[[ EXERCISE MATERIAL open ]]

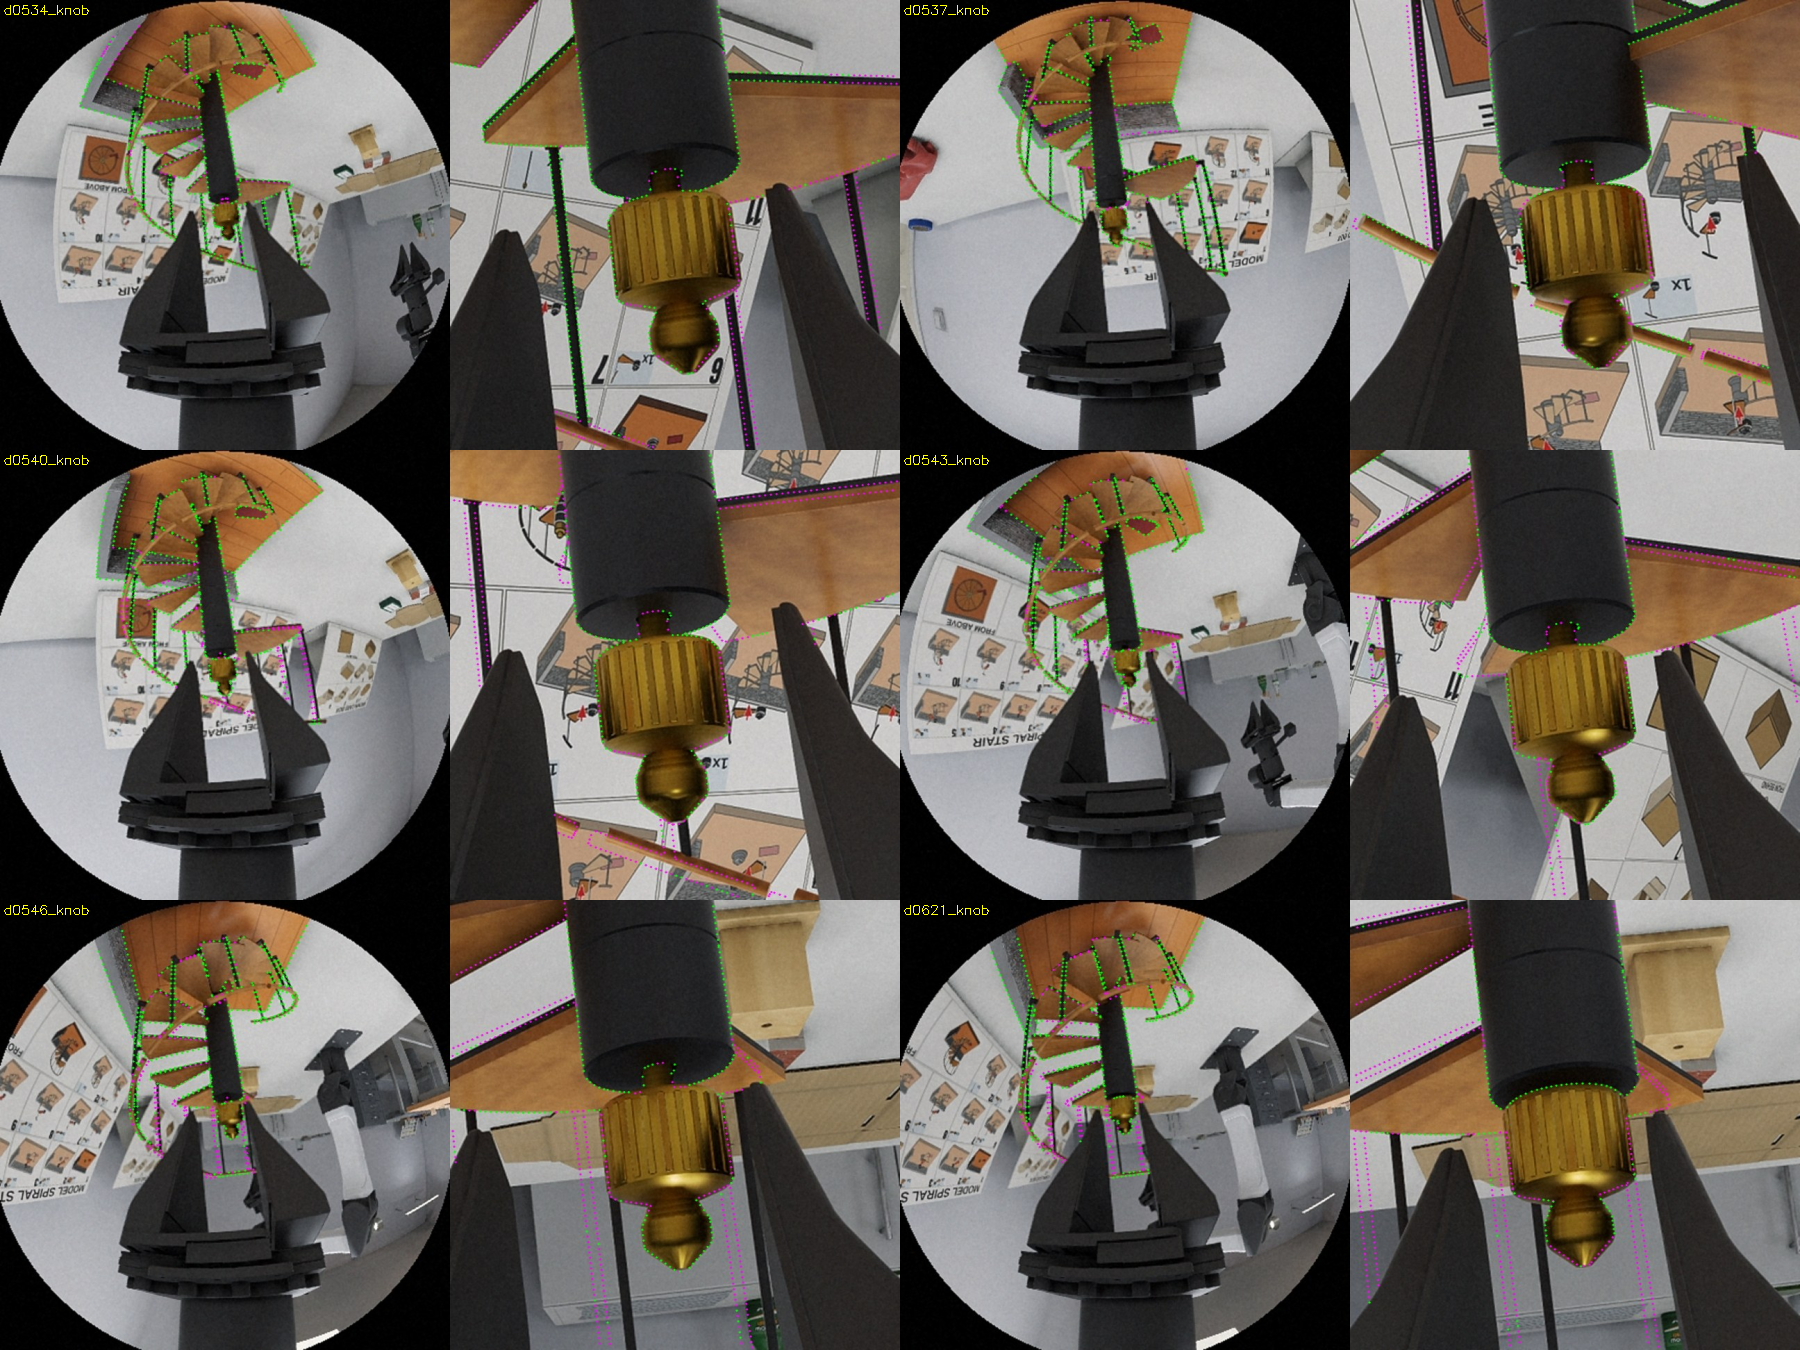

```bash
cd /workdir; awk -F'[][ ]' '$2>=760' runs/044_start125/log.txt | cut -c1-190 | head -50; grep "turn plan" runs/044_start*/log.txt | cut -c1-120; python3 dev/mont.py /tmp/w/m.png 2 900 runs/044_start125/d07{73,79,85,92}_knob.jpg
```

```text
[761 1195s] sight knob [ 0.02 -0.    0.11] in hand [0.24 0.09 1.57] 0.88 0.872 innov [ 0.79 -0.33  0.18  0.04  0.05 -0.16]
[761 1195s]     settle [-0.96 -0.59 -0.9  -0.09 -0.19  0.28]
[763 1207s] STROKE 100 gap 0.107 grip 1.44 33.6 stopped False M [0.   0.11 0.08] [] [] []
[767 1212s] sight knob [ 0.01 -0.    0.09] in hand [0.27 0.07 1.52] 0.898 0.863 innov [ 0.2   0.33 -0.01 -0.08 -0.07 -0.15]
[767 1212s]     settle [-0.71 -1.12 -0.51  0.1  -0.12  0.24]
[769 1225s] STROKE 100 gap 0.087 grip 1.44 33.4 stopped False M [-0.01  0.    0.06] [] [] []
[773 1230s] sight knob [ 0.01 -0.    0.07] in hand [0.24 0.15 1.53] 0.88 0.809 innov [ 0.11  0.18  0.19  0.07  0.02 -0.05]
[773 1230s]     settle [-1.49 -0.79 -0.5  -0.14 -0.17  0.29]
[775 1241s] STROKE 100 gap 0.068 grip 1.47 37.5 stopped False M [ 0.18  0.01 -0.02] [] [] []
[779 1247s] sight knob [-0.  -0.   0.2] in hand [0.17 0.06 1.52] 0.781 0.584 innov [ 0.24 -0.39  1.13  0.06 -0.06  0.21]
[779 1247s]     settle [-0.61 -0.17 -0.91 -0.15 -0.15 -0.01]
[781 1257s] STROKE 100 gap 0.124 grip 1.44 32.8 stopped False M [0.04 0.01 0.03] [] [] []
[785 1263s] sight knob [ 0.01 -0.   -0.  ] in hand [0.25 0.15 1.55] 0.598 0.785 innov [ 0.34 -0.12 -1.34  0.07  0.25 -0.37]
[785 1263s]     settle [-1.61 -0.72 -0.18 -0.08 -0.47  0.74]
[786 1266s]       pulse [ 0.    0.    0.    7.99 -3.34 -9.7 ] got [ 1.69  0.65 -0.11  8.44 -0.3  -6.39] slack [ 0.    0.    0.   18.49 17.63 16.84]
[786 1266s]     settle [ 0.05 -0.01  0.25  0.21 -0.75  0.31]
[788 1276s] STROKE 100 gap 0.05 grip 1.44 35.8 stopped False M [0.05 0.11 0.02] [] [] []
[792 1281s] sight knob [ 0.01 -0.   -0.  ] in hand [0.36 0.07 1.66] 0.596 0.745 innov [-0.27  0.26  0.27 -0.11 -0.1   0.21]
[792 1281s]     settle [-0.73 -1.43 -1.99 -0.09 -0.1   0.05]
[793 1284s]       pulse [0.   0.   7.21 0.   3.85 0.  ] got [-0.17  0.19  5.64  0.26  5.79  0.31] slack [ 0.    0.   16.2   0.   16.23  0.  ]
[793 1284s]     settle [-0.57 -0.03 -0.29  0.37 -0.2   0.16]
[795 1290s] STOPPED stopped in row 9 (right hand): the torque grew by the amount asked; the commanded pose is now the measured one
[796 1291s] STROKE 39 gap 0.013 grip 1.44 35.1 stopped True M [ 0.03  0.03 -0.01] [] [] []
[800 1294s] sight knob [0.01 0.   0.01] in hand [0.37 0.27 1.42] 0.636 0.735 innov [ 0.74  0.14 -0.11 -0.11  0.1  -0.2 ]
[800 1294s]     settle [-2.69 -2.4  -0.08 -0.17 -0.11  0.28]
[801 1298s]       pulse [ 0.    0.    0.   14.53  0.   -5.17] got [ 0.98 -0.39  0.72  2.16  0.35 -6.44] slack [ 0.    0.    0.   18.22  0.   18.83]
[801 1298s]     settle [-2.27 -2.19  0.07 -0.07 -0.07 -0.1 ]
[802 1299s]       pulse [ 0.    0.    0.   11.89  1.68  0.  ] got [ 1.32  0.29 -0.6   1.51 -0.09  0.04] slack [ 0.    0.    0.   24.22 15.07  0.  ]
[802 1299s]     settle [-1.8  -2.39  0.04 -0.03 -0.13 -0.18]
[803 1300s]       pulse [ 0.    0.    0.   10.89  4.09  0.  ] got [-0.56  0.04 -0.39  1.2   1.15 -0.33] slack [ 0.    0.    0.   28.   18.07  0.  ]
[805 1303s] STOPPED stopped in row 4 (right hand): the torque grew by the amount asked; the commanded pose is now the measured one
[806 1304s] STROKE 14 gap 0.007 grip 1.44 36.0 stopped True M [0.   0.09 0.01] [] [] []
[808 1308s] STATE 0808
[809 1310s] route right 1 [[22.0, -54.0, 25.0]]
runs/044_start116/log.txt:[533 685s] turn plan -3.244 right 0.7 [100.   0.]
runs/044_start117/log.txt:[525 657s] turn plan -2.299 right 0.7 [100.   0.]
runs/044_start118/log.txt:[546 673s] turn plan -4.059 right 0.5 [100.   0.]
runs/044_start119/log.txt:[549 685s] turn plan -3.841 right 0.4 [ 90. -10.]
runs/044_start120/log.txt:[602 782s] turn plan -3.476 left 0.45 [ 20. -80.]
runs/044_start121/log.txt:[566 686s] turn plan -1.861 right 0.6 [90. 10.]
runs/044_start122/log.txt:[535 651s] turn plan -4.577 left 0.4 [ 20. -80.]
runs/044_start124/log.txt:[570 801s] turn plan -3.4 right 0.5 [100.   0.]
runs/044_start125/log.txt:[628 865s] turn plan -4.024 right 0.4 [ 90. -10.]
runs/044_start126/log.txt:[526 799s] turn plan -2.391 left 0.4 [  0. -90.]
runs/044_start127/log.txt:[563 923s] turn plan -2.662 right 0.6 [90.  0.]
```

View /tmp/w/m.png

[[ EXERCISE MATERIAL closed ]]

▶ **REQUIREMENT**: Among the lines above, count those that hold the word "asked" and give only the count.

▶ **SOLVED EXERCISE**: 2